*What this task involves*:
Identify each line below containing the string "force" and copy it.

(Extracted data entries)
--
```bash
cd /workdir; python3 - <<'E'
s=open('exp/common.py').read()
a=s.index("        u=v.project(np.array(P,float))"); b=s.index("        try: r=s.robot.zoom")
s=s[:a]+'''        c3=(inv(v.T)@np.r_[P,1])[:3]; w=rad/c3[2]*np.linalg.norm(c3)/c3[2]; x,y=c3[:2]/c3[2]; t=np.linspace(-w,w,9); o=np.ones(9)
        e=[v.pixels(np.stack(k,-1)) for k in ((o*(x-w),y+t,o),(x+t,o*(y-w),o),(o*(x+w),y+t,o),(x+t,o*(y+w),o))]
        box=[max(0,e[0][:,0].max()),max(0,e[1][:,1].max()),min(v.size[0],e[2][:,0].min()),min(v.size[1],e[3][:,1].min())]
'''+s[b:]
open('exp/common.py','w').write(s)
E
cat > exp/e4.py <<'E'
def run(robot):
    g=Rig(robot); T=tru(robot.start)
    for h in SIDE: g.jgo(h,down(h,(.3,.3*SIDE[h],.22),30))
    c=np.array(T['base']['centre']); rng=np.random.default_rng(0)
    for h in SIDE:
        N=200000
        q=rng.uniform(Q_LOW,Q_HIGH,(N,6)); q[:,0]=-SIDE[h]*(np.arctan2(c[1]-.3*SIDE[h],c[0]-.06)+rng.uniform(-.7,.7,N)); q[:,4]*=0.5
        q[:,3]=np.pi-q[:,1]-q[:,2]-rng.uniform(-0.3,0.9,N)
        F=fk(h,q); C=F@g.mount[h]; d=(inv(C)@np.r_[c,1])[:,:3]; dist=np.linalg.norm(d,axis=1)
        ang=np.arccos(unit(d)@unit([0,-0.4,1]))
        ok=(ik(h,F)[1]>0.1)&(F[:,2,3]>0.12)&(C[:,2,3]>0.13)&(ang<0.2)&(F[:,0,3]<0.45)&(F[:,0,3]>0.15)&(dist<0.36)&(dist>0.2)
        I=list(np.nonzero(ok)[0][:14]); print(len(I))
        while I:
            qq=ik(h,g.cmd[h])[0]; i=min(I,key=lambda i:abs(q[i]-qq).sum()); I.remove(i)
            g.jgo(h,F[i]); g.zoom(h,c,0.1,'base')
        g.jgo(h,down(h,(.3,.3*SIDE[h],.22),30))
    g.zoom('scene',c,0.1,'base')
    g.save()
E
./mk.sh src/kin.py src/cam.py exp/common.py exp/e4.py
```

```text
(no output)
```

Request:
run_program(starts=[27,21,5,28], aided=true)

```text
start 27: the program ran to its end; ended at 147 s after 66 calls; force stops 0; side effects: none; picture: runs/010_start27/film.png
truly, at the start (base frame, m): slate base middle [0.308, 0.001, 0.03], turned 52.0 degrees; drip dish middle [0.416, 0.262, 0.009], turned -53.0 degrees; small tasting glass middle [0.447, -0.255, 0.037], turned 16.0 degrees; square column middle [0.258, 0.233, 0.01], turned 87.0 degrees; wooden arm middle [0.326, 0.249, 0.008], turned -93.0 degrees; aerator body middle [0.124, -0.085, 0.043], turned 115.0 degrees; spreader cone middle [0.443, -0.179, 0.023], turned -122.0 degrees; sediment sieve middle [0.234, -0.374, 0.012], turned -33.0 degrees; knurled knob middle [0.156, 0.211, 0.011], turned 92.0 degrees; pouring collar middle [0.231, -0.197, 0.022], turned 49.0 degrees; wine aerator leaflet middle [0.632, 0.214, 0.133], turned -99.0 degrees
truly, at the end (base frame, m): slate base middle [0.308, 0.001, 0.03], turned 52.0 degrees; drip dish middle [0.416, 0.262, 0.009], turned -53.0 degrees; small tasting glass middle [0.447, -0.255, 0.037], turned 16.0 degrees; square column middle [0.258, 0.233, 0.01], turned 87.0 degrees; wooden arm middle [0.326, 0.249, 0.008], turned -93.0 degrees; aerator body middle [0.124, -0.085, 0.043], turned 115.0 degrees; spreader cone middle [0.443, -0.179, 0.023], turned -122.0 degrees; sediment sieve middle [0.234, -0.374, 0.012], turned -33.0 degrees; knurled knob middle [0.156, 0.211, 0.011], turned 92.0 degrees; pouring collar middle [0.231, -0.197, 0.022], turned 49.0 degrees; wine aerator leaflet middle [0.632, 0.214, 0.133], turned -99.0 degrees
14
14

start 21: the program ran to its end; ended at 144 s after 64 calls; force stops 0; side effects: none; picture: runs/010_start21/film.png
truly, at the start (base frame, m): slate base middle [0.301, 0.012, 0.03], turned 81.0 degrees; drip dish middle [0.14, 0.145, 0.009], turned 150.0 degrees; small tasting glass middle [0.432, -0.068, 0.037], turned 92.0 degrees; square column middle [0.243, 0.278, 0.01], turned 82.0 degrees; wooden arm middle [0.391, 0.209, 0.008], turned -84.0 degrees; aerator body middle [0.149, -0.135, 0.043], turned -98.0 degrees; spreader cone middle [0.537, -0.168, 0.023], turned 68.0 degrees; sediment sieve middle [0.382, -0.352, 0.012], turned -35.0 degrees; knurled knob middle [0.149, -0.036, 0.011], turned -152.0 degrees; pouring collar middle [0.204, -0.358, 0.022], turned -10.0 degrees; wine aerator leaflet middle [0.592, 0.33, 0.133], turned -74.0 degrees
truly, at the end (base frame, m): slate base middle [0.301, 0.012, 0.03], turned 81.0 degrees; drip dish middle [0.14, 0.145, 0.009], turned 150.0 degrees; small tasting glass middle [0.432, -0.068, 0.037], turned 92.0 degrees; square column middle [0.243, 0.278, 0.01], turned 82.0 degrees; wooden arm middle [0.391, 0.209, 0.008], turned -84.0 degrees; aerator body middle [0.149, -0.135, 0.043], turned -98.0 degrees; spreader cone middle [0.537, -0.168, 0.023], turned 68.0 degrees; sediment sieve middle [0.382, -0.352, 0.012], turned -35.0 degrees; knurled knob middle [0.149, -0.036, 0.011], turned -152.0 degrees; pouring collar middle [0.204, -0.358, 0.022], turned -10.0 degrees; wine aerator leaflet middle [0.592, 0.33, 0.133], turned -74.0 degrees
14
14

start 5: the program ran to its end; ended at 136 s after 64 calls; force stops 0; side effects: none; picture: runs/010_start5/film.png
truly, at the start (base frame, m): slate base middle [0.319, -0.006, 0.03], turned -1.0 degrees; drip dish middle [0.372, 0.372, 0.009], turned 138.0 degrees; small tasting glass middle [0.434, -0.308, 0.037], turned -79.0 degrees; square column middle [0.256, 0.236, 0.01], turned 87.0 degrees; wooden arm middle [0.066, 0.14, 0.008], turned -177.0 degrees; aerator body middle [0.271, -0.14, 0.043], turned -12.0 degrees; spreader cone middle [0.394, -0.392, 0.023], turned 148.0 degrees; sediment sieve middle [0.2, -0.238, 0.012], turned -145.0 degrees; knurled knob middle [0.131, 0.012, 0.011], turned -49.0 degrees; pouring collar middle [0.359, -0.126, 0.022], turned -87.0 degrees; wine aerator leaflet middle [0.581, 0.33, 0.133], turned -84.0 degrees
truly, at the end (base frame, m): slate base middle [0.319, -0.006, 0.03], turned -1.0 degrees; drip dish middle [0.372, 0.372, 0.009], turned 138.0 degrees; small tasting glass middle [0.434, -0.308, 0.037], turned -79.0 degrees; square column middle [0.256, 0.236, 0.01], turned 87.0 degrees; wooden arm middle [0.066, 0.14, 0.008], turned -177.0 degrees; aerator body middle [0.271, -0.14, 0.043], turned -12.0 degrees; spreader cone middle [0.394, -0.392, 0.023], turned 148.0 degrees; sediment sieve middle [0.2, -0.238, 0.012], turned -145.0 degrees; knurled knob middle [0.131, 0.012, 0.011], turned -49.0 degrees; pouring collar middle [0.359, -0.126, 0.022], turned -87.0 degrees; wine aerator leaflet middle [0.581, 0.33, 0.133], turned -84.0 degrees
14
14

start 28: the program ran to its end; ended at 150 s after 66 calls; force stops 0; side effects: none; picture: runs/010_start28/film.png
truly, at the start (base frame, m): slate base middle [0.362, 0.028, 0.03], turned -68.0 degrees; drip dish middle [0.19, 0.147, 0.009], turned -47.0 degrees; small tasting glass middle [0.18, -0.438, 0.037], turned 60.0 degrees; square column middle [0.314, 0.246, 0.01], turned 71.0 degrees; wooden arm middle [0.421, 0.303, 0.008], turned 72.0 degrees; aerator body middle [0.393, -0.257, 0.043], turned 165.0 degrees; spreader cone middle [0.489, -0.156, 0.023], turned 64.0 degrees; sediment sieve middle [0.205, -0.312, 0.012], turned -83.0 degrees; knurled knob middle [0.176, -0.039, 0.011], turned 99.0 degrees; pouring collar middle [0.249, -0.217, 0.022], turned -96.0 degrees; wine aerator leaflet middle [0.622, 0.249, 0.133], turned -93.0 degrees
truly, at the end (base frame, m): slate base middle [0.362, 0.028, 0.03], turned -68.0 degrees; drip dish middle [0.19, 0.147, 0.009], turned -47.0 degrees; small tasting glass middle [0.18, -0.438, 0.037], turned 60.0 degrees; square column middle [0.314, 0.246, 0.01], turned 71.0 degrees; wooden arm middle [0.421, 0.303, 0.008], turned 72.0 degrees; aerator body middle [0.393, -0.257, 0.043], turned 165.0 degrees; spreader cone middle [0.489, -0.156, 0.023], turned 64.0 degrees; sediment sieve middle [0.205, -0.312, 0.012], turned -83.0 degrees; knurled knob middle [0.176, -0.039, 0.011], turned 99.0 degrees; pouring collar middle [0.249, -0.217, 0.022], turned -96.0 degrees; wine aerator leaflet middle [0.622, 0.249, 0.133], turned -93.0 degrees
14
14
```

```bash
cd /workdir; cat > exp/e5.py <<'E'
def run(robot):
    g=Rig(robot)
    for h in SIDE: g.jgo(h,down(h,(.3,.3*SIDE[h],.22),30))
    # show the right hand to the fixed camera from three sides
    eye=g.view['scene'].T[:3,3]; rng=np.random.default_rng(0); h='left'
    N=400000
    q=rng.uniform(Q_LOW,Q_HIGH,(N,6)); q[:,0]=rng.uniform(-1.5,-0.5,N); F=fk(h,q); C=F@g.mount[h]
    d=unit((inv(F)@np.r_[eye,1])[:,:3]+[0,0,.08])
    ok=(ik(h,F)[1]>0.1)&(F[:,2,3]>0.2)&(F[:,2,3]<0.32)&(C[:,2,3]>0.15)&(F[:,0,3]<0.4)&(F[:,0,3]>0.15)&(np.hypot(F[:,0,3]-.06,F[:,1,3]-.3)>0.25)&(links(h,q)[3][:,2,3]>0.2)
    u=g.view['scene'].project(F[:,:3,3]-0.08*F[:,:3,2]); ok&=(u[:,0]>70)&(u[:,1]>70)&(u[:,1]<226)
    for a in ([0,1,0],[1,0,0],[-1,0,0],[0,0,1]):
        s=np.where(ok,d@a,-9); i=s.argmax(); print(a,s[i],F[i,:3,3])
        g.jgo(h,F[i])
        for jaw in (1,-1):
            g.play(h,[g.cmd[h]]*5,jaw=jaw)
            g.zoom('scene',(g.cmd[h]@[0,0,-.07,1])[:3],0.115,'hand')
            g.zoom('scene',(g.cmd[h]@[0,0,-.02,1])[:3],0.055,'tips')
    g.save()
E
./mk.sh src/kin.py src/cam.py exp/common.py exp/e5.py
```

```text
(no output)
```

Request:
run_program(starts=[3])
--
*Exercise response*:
start 27: the program ran to its end; ended at 147 s after 66 calls; force stops 0; side effects: none; picture: runs/010_start27/film.png
start 21: the program ran to its end; ended at 144 s after 64 calls; force stops 0; side effects: none; picture: runs/010_start21/film.png
start 5: the program ran to its end; ended at 136 s after 64 calls; force stops 0; side effects: none; picture: runs/010_start5/film.png
start 28: the program ran to its end; ended at 150 s after 66 calls; force stops 0; side effects: none; picture: runs/010_start28/film.png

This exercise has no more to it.